DSA revend leurs objets de cuir en France sur le stand de l’association ( marchés de Noël, expositions diverses, manifestations publiques etc) et les bénéfices réalisés sont entièrement réinvestis dans les actions menées.

L’Association VIE MEILLEURE de Ouahigouya

Les rues de Ouahigouya sont dans un état pitoyable. Recouvertes d’immondices et détritus de toutes sortes car aucun service de propreté n’existe ici – Les déchets plastiques envahissent le sol et jonchent les rues de terre rouge.

Le travail des femmes de l’association Vie meilleure est incroyable d’ingéniosité, d’altruisme et de citoyenneté… Une fois encore, l’Afrique nous démontre qu’avec peu… on peut faire beaucoup !

La mission des femmes de Vie Meilleure ? Réduire les nuisances dues à la pollution environnante en la transformant en produits artisanaux ! et elles y parviennent !
C’est ainsi que sans relâche, elle ramassent, trient, lavent, découpent, tissent les sachets plastiques qui jonchent le sol de Ouahigouya… pour en faire de superbes sacs à mains, cabas, trousses de toilette et porte-monnaie ! Une fantastique initiative de ces femmes qui contribuent ainsi à la sauvegarde et l’amélioration de leur environnement !
L’action menée par VIE MEILLEURE est un VÉRITABLE enjeu de santé publique car les enfants et les animaux ingèrent ces sacs en plastique. Non seulement ces femmes transforment cette pollution en une source de revenus, mais elles contribuent chaque jour à améliorer le quotidien de toute la communauté.

La Savonnerie du Centre de Formation de Basnéré à Ouhigouya

Fondée à l’initiative de l’UNICEF dans le but d’aider les femmes à améliorer leurs conditions de vie et leurs conditions d’hygiène, cette coopérative est exemplaire parce qu’elle fonctionne avec une organisation du travail fondée sur la solidarité entre les femmes qui en sont membres. Le centre de Basnéré est un centre de formation et de production artisanale. Il bénéficie aux femmes de toute la région et au delà. Il emploie cent trente personnes. Il en forme davantage chaque année dans quatre domaines d’activité. Il achète et transforme en savons, fruits ou légumes séchés et tissages, divers produits de cueillette ou de culture. Comme tous les groupements Naam, ce centre est autonome dans sa gestion financière et administrative. Les femmes qui y travaillent participent à la prise de décision, sont à l’initiative des projets de développement et reçoivent une assistance de la Fédération dans le domaine financier (crédits) et technique (équipement et formation). Aujourd’hui le centre forme autour de deux cents femmes par an tant dans la savonnerie artisanale que les activités de teinture, couture et tissage.

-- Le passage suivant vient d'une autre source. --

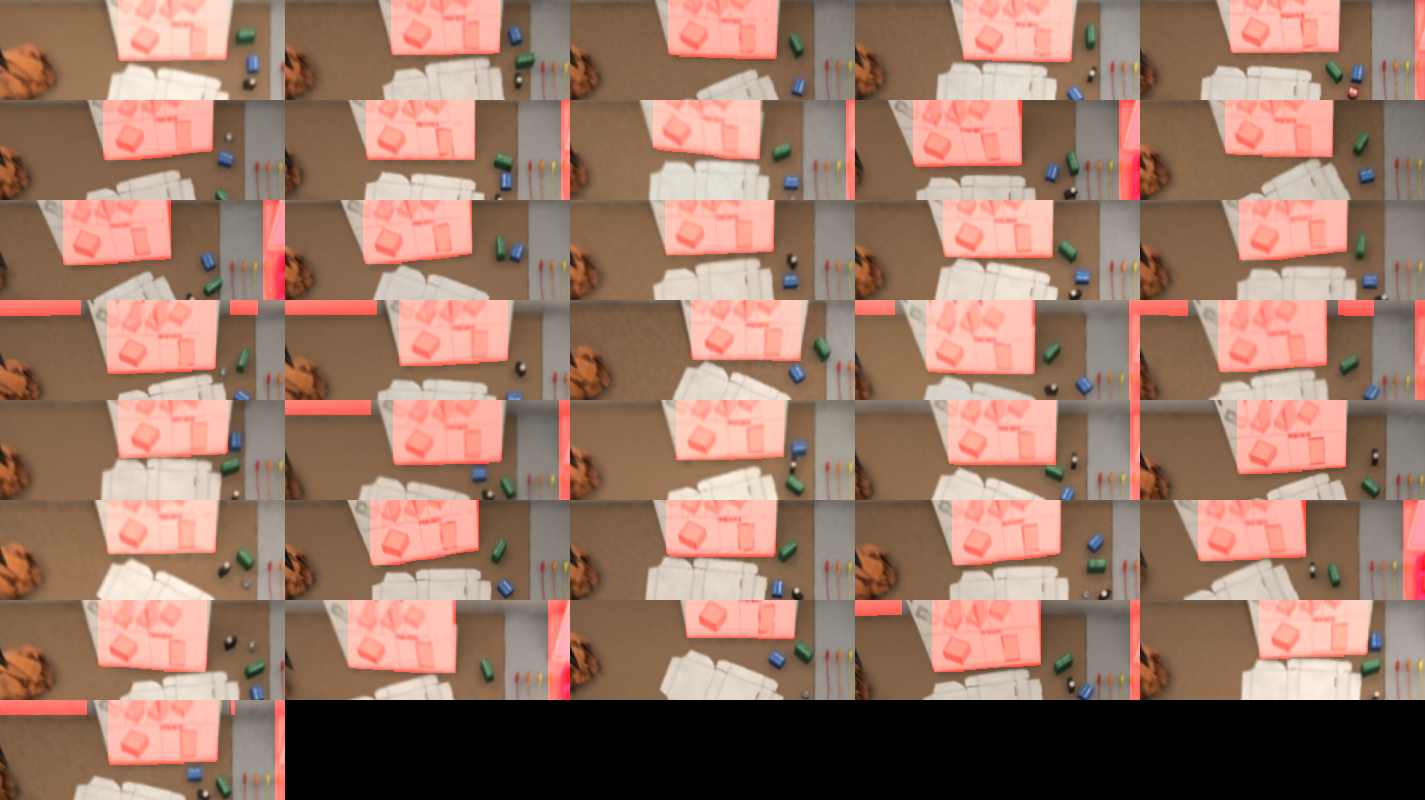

Outre les emplois créés à Basnéré et les activités induites localement suite aux formations, le centre transforme aujourd’hui toute une gamme de produits de collecte de plus d’un millier de femmes : karité, neem, dattier du désert (balanites), sésame, etc. C’est grâce à cette avancée économique que la position de la femme est progressivement renforcée au sein de la famille. Mieux considérées, elles participent davantage aux prises de décision.